NIH has completed enrollment in its Adolescent Brain Cognitive Development (ABCD) Study, positioning it to release baseline data on nearly 12,000 children early next year.
The study is using functional magnetic resonance imaging (fMRI) to monitor how the brains of children develop as they go through adolescence.
By pairing the images with data on social, behavioral, physical and environmental factors, the NIH scientists aim to create a resource that they and other researchers can use to understand the elements that shape brain development and the prospects of young people.
In recent years, advances in neuroimaging have begun to reveal the changes to brain structure and function that occur during adolescence. These revelations added new layers to explorations of why people typically start using potentially addictive substances during this period, but left key questions about interactions between genetics, brain structure, drugs and long-term outcomes unanswered.
With technology facilitating the generation and dissemination of new types of data, researchers at the National Institute on Drug Abuse and the National Institute on Alcohol Abuse and Alcoholism set up the ABCD study to probe these questions.
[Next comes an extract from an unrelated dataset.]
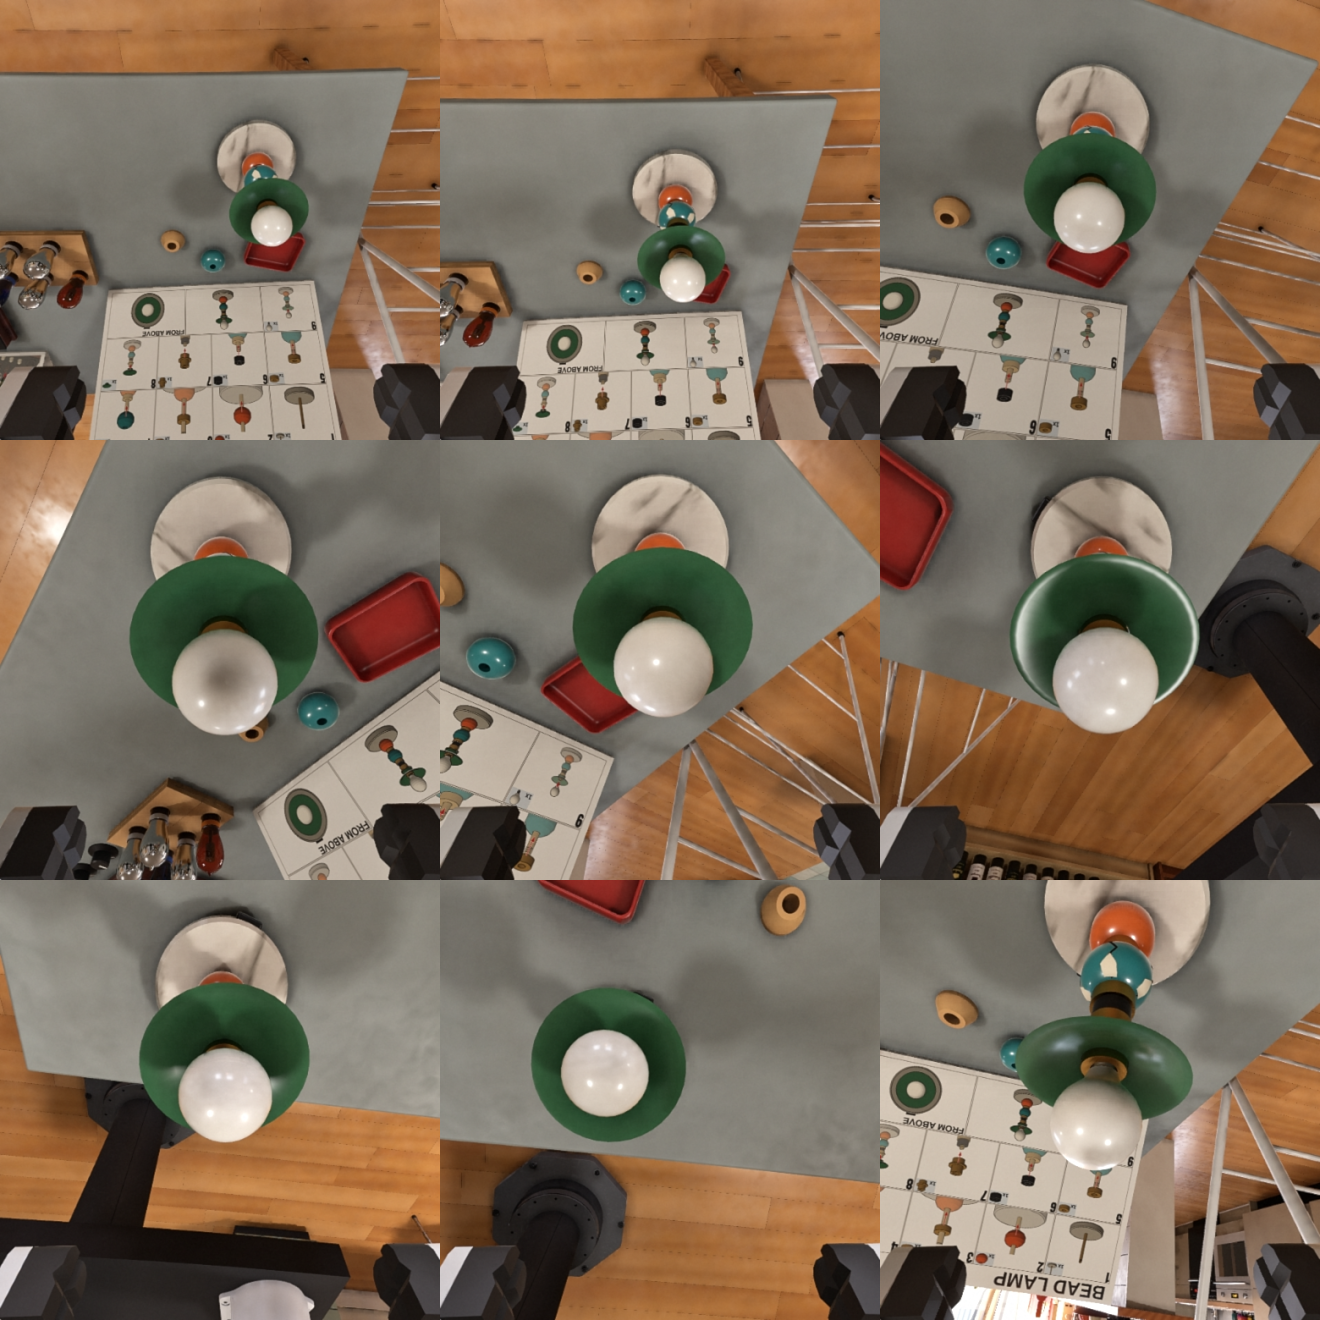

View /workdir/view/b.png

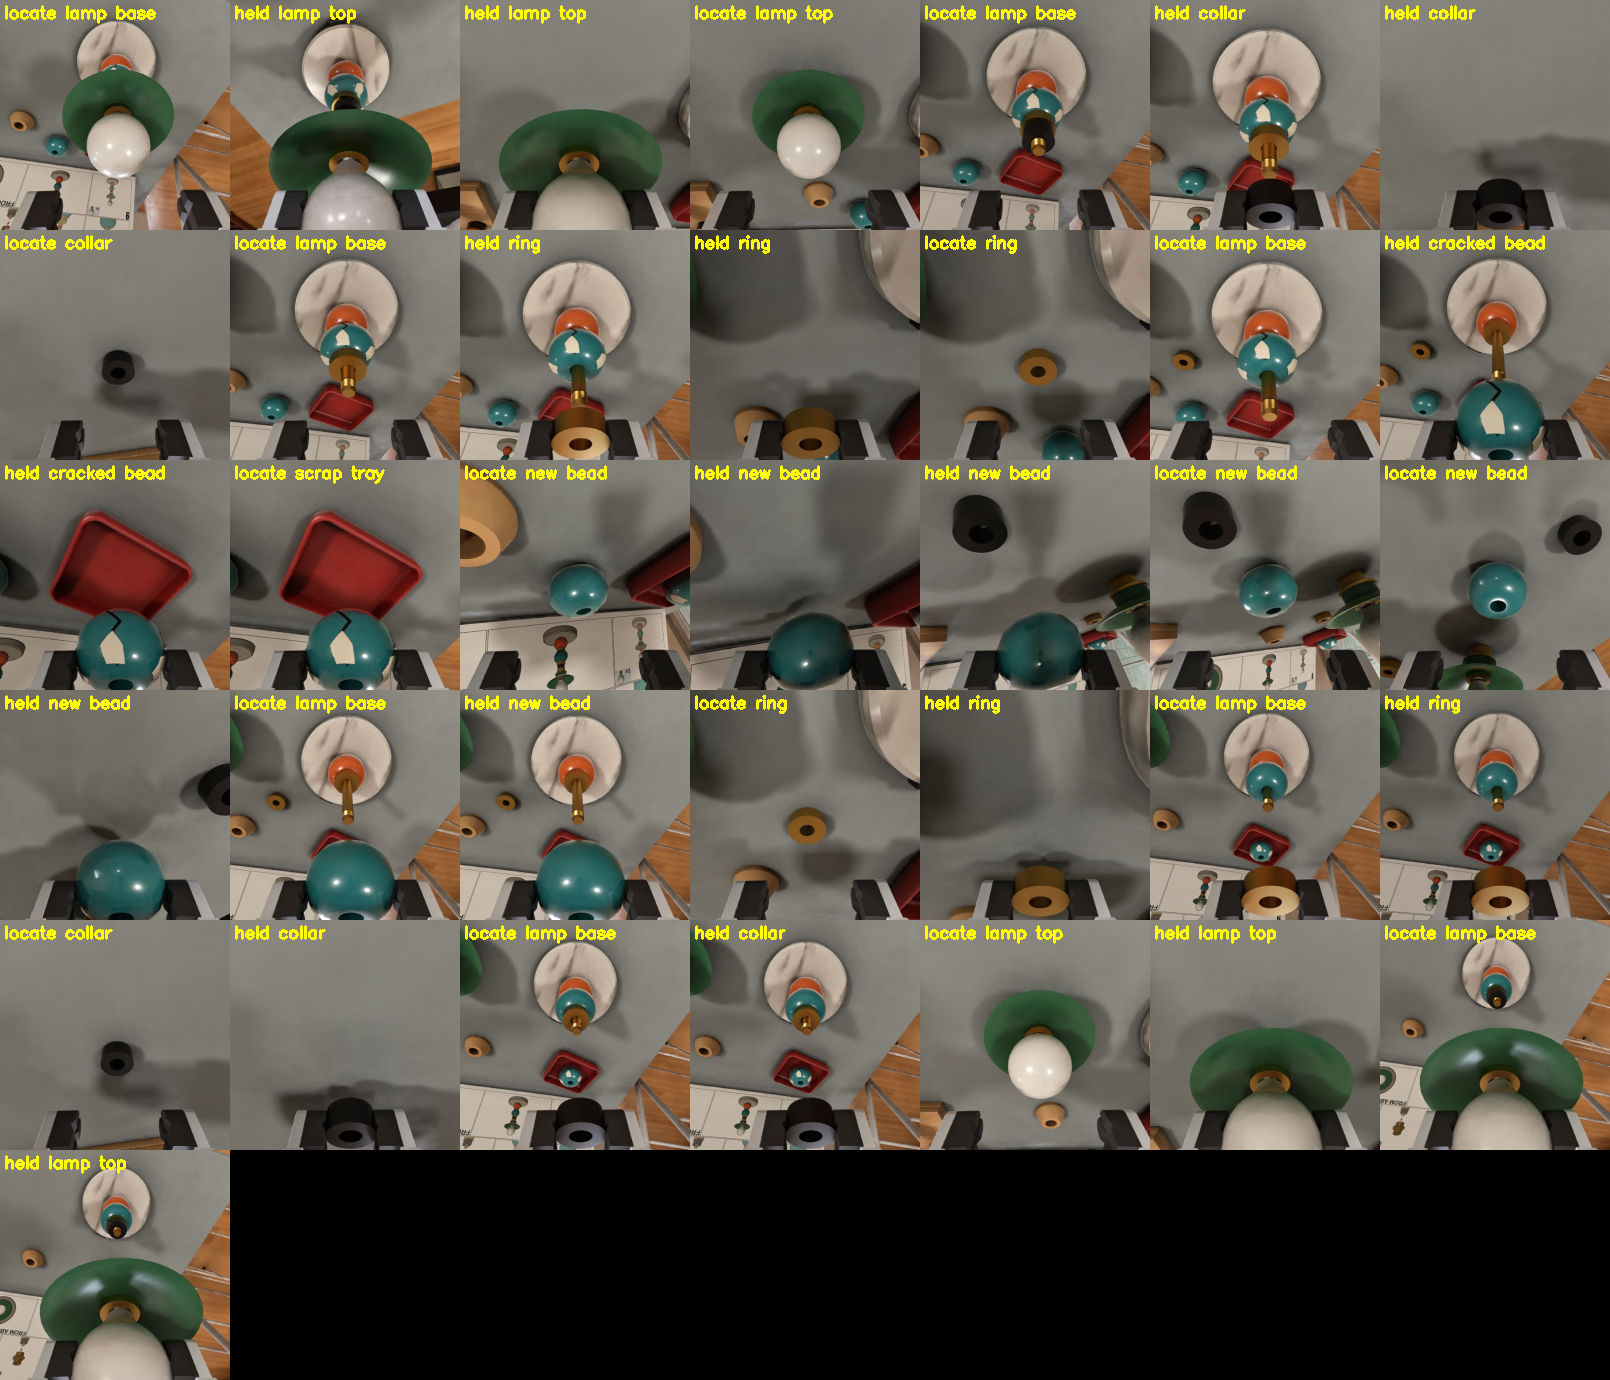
The potential for the data to answer questions outside of drug and alcohol abuse led eight other NIH institutes and offices, CDC and other federal groups to get involved.
Now, the collaborators have completed enrolling 11,874 nine to 10 year old children, including 2,100 twins and triplets, in the ABCD study. The milestone means baseline data on all the participants will be available early next year.
Images are the centerpiece of the resource created by the study. In designing the imaging piece of the study, the researchers built on the work of the Human Connectome Project and the Pediatric Imaging, Neurocognition, and Genetics Study.
The result is an MRI acquisition protocol that uses weighted images to measure brain structure, and resting state and task-based fMRI to measure brain function. NIH has designed the protocol to be compatible with the Siemens, General Electric and Phillips scanners installed at the 21 facilities that have enrolled participants.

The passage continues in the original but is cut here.